Of the four rockets launched from Gaza into Israel, one was shot down, and three landed harmlessly in open fields. Hamas was greatly surprised by Israel’s response. which was to completely destroy, using GPU-28 bunker buster bombs, a major weapons manufacturing plant built underground, that produced missiles and drones, and to destroy another, above-ground facility as well. The damage was enormous. Sixteen tons of explosives were blown up in the first airstrike. Hamas had apparently been expecting a tit-for-tat reprisal. Instead, the Israelis caused destruction on a scale Hamas had not experienced since Operation Guardian of the Walls. Israel has delivered a double-barreled message to Hamas. First, no matter what group launches attacks on Israel from Gaza on Israel, the IDF will hold Hamas responsible. Thus Hamas has to police the other groups including, especially, the even more violent Palestinian Islamic Jihad, to prevent them from launching attacks. Second, the Israeli response will from now on be “disproportionate,” in an attempt to promptly persuade Hamas to stop its own attacks, and to prevent by force any planned attacks by other terrorist groups.

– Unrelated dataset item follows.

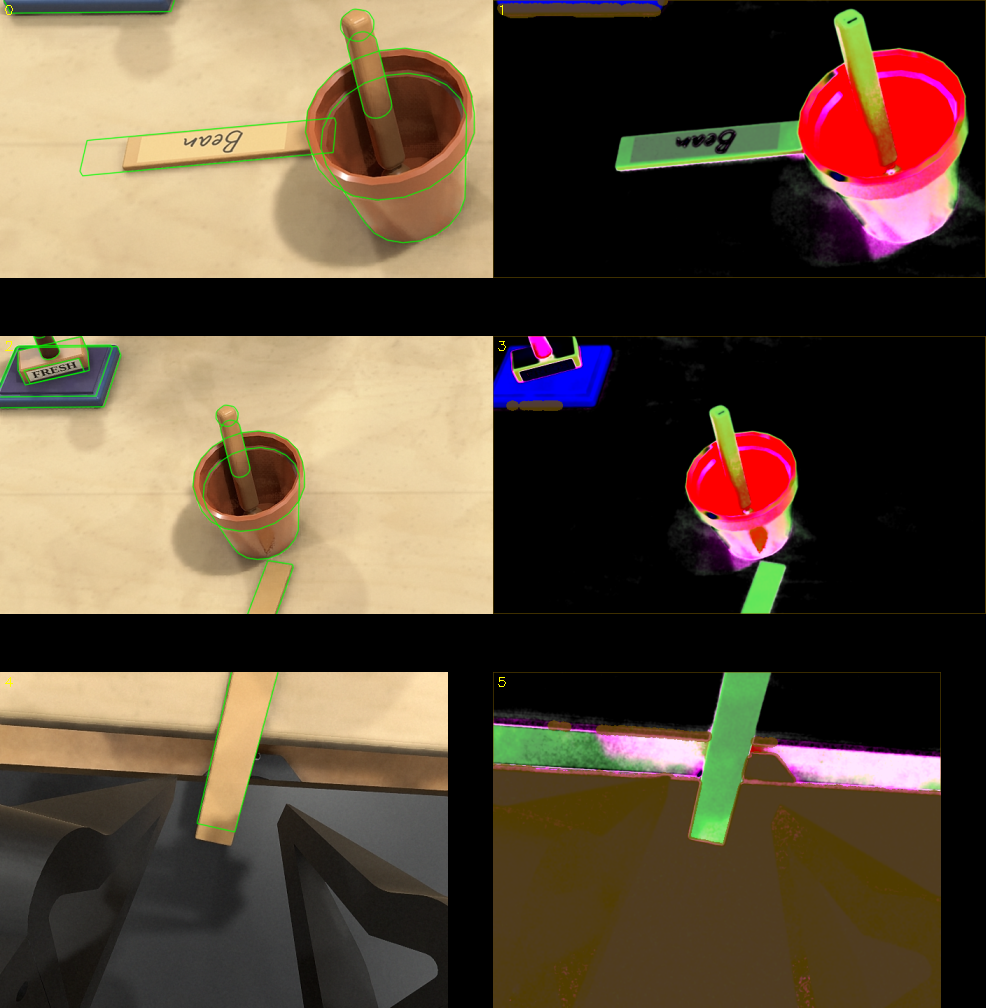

The impoverished residents of Gaza are eager to be given permits to work in Israel, where they earn at least twice as much as what they receive in Gaza for similar work, and are also covered by Israeli labor law, which insures that they won’t be subject to the kind of mistreatment they must endure from their Palestinian employers in Gaza. The quieter the border with Gaza, the more Palestinians will be allowed to work in Israel. That’s the carrot.
And the stick? The stick is those massive attacks carried out by those superb Israeli pilots, now well-supplied with GPU-28 bunker busters, who are able to destroy an entire weapons manufacturing plant in a single airstrike.